Die FIFA verbietet jede staatliche Einflussnahme auf die Politik der nationalen Fußball-Verbände und hat in jüngerer Vergangenheit einige Mitgliedsländer wie Iran oder Irak vorübergehend suspendiert. Die Aufarbeitung des sportlich wie disziplinarisch desaströsen WM- Auftritts der Franzosen hatte in den vergangenen Tagen Züge einer Staatsaffäre angenommen. Sarkozy empfing Starstürmer Thierry Henry zu einem klärenden Gespräch. Roselyne Bachelot forderte FFF-Chef Jean- Pierre Escalettes zum Rücktritt auf.

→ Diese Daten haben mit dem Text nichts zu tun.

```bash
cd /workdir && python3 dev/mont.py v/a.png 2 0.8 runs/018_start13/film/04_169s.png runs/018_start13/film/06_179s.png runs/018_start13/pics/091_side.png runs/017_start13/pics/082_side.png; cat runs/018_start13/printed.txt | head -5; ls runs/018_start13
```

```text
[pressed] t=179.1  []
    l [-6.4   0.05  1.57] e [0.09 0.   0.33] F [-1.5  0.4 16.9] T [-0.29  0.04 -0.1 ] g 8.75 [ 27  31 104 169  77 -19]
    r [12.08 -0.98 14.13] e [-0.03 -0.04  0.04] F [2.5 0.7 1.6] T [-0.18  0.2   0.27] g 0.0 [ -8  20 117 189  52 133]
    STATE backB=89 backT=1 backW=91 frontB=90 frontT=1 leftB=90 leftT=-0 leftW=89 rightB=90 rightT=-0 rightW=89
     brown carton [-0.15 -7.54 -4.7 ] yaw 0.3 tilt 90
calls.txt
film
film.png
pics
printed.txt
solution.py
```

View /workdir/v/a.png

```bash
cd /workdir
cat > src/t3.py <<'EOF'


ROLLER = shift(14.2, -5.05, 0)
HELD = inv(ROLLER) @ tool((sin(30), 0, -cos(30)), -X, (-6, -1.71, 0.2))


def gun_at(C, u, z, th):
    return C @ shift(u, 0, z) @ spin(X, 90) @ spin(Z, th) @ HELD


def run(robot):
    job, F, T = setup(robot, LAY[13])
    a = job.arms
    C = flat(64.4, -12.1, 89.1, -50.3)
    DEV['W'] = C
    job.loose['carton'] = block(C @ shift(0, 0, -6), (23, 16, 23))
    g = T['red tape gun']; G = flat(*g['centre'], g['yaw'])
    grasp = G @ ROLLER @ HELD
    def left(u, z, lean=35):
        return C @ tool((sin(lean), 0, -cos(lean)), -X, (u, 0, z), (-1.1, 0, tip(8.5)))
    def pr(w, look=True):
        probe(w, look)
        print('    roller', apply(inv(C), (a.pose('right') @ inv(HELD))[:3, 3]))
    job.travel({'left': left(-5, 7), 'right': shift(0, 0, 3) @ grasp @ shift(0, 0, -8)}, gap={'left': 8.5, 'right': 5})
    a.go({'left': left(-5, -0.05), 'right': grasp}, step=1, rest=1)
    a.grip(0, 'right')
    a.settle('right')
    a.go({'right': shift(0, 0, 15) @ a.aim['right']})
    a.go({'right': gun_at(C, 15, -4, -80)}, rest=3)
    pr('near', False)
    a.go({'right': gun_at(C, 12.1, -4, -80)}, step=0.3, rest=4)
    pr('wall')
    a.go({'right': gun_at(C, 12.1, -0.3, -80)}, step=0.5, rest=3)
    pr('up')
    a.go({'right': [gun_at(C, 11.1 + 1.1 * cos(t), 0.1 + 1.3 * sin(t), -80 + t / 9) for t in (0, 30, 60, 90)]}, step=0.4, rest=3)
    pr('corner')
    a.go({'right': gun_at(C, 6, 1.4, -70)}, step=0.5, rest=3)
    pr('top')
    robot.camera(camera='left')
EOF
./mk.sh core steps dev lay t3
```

“Sie dürfen sich treffen, sie können diskutieren, aber es darf keine politische Einflussnahme geben“, erklärte der Franzose Valcke seinen Landsleuten die FIFA-Regeln. “Niemand kann jemanden zum Rücktritt auffordern“, sagte der Funktionär. Bachelot machte umgehend einen Rückzieher. Sie stehe zwar weiter zu ihren Worten, habe aber niemals implizit den Rücktritt von Verbandsboss gefordert, ließ die Ministerin verlauten.

Blanc, der am Samstag einen Zweijahresvertrag als Nachfolger des gescheiterten Nationaltrainers Raymond Domenech unterschrieb, dürfte dies alles kaltlassen. Er hat ganz andere Probleme, muss er den tief gefallenen Vize-Weltmeister von 2006 doch sportlich schnell wieder flott kriegen. Sollte ihm dies gelingen, wird der Kontrakt um weitere zwei Jahre bis zur WM 2014 verlängert. Der Weltmeister von 1998 und Europameister von 2000, der in Frankreich großes Ansehen genießt, wird von seinem früheren Mitarbeiter Jean-Louis Gasset und dem ehemaligen Direktor von Olympique Lyon, Marino Faccioli, unterstützt.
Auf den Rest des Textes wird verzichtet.